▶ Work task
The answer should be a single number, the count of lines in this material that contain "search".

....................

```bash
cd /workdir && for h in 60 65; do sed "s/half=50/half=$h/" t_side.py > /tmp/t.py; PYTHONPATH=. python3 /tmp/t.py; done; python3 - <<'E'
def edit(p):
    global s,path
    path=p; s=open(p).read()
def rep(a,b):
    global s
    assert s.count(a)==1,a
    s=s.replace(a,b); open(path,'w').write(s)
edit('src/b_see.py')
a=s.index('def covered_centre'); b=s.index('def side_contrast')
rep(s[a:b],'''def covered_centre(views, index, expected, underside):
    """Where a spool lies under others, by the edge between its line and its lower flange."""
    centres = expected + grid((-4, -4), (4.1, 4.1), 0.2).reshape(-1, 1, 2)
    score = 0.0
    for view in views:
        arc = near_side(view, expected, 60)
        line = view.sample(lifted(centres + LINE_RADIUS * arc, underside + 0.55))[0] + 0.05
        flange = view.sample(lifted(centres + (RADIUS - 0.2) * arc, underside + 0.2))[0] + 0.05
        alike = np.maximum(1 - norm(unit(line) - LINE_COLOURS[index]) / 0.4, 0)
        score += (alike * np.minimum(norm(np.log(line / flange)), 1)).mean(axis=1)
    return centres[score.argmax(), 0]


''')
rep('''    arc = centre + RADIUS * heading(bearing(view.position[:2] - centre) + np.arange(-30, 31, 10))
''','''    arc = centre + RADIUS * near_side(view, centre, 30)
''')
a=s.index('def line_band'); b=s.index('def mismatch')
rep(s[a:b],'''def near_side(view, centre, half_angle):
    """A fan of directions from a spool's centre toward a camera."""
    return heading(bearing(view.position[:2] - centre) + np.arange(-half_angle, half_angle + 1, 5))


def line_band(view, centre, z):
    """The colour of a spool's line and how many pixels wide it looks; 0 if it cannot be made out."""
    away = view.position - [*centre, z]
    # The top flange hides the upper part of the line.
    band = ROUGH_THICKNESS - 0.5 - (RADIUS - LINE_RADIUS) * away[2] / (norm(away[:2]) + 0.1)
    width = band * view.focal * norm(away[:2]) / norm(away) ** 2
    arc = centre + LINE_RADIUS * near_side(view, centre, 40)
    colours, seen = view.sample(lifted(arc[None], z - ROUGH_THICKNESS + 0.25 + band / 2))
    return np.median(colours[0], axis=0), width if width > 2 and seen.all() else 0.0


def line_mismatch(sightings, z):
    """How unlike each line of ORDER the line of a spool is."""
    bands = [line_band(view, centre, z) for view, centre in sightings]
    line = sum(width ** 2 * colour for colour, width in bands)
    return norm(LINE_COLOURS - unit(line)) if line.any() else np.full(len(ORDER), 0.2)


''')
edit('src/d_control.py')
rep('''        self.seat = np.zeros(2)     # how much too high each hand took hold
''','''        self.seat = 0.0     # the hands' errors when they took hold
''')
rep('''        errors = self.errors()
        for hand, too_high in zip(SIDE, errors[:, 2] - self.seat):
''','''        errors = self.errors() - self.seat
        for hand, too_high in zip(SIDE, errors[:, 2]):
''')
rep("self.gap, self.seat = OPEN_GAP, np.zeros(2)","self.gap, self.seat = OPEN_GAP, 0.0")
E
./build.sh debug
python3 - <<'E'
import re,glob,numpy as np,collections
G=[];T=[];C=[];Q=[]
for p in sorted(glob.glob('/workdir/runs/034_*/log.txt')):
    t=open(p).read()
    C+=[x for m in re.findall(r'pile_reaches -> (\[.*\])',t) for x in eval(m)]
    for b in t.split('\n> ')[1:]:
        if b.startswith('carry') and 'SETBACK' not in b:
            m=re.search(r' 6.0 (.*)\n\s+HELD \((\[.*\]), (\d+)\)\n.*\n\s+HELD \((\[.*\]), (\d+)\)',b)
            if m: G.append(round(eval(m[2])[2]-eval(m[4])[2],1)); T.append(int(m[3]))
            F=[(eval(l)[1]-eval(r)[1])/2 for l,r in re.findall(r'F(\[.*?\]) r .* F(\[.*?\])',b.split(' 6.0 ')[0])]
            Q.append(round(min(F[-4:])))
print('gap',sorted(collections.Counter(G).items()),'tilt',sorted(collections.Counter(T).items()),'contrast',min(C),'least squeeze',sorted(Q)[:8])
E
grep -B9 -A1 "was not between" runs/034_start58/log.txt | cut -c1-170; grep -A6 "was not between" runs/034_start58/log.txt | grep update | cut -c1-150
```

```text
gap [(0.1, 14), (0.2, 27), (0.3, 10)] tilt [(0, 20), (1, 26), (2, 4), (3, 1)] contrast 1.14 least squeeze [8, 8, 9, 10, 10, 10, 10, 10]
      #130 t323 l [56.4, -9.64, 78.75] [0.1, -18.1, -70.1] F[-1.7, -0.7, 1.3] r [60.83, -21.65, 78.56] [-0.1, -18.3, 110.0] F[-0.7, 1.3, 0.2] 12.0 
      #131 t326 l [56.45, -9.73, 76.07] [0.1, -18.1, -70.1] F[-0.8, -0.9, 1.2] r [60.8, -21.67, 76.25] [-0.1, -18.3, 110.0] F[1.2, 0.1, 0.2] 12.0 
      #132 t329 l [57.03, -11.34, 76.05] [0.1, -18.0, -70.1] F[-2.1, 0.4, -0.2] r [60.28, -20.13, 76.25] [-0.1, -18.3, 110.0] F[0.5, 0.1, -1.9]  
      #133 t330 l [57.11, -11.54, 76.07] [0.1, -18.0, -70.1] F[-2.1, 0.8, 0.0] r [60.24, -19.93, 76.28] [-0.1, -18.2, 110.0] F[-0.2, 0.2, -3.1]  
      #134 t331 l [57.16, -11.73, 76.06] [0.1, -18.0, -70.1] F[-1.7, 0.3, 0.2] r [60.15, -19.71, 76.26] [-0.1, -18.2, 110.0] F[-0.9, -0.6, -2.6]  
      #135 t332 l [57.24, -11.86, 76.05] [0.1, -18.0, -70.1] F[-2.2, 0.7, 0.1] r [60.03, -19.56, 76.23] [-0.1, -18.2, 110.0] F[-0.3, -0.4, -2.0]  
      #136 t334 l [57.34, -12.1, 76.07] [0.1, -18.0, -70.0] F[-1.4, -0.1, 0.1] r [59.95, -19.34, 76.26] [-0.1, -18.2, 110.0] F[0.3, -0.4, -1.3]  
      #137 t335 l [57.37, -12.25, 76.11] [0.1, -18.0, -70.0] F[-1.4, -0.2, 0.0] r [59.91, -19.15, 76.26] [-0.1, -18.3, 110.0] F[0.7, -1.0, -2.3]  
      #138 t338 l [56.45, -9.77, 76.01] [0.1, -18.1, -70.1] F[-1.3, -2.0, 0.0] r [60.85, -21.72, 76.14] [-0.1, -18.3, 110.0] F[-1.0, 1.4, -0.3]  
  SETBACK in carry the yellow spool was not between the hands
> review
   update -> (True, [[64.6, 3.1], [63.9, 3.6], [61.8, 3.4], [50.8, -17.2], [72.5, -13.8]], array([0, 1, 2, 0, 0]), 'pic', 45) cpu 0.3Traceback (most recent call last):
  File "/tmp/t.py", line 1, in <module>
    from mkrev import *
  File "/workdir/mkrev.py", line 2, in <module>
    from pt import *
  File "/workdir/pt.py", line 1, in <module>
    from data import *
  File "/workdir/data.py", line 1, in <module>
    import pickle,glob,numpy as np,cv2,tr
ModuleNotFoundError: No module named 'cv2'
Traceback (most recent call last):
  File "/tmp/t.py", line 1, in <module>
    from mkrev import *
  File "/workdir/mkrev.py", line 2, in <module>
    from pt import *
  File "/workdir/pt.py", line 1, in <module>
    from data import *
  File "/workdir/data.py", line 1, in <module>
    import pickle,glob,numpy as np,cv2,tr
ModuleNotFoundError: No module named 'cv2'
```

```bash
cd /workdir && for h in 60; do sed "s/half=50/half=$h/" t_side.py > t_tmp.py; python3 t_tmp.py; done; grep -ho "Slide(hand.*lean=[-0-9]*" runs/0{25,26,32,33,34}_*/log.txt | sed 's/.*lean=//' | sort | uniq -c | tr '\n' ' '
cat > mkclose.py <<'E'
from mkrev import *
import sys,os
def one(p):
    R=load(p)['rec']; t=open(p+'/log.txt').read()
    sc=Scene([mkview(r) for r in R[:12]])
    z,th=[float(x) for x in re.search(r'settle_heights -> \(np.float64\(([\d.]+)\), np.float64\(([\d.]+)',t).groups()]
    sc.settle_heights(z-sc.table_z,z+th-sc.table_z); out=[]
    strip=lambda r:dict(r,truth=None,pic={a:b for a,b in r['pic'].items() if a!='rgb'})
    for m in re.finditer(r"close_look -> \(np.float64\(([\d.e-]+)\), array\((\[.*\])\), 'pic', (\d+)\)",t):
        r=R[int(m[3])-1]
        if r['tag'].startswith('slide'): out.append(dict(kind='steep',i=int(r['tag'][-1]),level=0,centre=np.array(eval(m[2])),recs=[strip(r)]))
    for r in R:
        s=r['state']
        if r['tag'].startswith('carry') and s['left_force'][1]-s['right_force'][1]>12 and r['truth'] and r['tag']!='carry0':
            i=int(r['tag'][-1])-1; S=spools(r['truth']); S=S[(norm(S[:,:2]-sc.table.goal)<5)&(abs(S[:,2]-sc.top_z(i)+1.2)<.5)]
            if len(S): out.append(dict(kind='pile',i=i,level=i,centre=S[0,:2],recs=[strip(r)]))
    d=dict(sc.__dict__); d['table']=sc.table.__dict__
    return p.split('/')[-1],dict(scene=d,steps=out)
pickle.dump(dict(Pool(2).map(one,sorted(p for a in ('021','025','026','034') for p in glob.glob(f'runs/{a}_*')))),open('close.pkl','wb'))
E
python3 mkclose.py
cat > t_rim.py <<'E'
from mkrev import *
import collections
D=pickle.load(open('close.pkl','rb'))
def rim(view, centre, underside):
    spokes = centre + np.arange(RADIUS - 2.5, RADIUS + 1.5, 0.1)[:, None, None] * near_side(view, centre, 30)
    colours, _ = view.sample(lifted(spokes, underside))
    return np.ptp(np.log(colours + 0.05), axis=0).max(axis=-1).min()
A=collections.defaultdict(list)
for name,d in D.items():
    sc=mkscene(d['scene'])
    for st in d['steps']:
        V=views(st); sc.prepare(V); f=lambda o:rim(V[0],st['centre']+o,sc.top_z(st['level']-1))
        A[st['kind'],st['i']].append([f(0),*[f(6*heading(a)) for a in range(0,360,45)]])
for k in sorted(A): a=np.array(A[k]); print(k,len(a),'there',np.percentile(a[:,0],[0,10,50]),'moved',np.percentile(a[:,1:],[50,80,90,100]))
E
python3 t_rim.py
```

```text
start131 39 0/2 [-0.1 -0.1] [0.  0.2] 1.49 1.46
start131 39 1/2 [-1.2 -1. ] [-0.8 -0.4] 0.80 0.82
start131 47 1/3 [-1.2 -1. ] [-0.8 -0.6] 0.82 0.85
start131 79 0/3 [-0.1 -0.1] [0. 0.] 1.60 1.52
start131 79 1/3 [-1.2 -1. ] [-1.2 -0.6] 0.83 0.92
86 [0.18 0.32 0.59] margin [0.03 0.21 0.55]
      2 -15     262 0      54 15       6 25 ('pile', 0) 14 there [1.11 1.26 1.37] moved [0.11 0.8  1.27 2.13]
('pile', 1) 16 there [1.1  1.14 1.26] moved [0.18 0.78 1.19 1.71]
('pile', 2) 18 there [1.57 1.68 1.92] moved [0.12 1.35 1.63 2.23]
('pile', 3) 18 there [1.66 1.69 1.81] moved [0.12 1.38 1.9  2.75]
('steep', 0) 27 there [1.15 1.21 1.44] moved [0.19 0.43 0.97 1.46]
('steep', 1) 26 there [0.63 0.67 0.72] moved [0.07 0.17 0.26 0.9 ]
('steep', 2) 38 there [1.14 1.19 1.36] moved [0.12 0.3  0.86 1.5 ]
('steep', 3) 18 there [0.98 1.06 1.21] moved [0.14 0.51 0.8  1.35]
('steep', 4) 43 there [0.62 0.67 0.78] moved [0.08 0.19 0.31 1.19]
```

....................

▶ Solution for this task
2